世には一人の婦人を救うために一生を費やす者さえあるのに、老若男女幾十万、久しい奴隷生活に慣れ、自治の精神もない一大群衆を救い出そうというようなことは、以前の野猪的なモーセにはいざ知らず、今のモーセには不可能な事であった。
彼は考えたであろう、これは到底私に出来る事ではない、私はむしろ舅(しゅうと)の羊を牧して、静かに一生を送ろうと。しかし神は言われた、「行け、これは君の事業ではない、私が為させるのである」と。
モーセはなおもこの責任から免れようと思って、いろいろな口実を持ち出した。「
我れイスラエルの子孫(ひとびと)の所に行きて、汝等の先祖等の神我を汝等に遣はし給ふといはんに、彼等もし其名は何と我に言はば何と彼等に言ふべきや」(13節)と。
これに対して神は言われた、「
我は有(あり)て在る者なり。……汝いふべし、我在りといふ者我を汝等に遣はし給ふと」(14、15節)と。
出エジプト記は、もちろん哲学書ではない。これは単純な歴史である。ゆえにモーセのこの問に対しても、我が名はエホバであると言えば、それで済むのである。
しかし、真の神には付すべき名がない。日本の皇室に姓の必要がないように、宇宙万物をつかさどる神に名があるはずがない。もし強いて名付けるならば、即ち「有って在る者」である。エホバと言う名も、実はそのような意味から出たのであろう。
それがいつの間にか深い意味を離れて、特殊な名のように思われるようになったのである。神は永遠の実在者、永遠のアーメンである。その特性は消極的ではなくて、積極的である。あるものを為される神である。ゆえにその聖旨は必ず成るのである。
このように神は、モーセを召して神が何であるかを示し、イスラエルの救いのために遣わそうとされたが、モーセは己に省みて数多の欠点があることを知り、再三再四条件を提出して、これを辞そうとした。
しかし神は遂にお許しにならず、彼を押し出されたのである。真に神に召されて人を救おうとする者の経験は、これでなくてはならない。神がこの人と定められる時には、幾たびかこれを辞し、最後に神の忍耐が破れそうになって始めて、止むを得ず立つのである。
クロムエルが初めて出た時も、このようであったとカーライルは記している。彼は自らとうていその任に当れる者ではないと思い、彼の従兄(いとこ)であるハンプデンと共に米国に移住して、農民になりたいと思って乗船までも決めた。
けれどもその船が予定より一日早く出帆したために、遂に英国に留まったのであると言う。カーライルは言う、もしその船が両人を運び去ったならば、英国に民権自由は起こらなかったであろうと。

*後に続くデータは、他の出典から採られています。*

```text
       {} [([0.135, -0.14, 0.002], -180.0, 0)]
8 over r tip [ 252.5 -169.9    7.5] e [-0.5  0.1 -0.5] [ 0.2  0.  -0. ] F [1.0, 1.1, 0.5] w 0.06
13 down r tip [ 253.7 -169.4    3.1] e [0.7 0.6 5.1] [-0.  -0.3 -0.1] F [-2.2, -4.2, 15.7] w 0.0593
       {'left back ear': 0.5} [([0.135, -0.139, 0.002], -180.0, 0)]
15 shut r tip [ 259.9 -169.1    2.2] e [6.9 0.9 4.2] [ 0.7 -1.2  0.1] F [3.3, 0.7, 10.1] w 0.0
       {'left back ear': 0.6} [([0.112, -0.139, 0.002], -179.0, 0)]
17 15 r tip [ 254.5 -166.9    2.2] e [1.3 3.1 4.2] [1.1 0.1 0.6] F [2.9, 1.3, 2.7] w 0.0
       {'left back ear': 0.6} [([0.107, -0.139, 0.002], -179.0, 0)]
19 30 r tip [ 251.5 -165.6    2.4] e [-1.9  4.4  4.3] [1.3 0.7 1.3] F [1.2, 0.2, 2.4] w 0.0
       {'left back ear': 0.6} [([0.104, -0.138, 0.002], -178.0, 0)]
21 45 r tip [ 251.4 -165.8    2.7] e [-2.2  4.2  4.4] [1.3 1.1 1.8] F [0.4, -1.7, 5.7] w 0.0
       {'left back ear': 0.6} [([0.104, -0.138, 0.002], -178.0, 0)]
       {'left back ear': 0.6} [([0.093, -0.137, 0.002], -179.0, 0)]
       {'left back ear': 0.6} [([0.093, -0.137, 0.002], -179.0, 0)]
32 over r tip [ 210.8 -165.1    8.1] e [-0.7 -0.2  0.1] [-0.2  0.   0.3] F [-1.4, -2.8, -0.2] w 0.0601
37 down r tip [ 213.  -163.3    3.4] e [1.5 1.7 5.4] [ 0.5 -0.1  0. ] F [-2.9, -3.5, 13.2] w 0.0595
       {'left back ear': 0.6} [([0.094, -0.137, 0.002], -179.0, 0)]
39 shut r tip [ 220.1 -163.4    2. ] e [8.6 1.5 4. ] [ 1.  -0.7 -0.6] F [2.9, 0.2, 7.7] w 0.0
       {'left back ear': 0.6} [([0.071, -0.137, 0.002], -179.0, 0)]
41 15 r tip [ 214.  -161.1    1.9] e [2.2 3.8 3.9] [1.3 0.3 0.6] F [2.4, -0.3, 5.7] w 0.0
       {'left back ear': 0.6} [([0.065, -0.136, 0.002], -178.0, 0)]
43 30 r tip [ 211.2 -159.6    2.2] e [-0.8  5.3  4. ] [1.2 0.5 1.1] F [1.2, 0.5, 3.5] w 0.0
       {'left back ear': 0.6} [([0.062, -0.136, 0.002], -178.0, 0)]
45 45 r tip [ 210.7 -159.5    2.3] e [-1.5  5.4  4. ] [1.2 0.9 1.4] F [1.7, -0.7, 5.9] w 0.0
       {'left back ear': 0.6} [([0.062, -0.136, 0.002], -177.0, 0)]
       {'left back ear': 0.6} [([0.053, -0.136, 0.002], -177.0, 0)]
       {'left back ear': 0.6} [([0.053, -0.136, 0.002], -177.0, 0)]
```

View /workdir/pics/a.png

神に召された者は、終には嫌でも立たざるを得ない。モーセのように、止むを得ずに出たという事が、即ち彼が大事業を成し遂げた、その発端であったのである。
(以上5月10日)
第四回 モーセの辞退 (4月30日)
出エジプト記第4章
ここに二つの奇跡が記されている。モーセの手にある杖を地に投げると蛇になったのは、その一である。その手を一たび懐に入れると癩病を生じ、これを再び懐に入れると、元のように治癒したのは、その二である。
これらの奇跡は果して何を教えるか、これを知るためには、出エジプト記の全体を併せ考えなければならない。出エジプトの事自体が、著しい神の力の発現であって、奇跡なしには意味を失うのである。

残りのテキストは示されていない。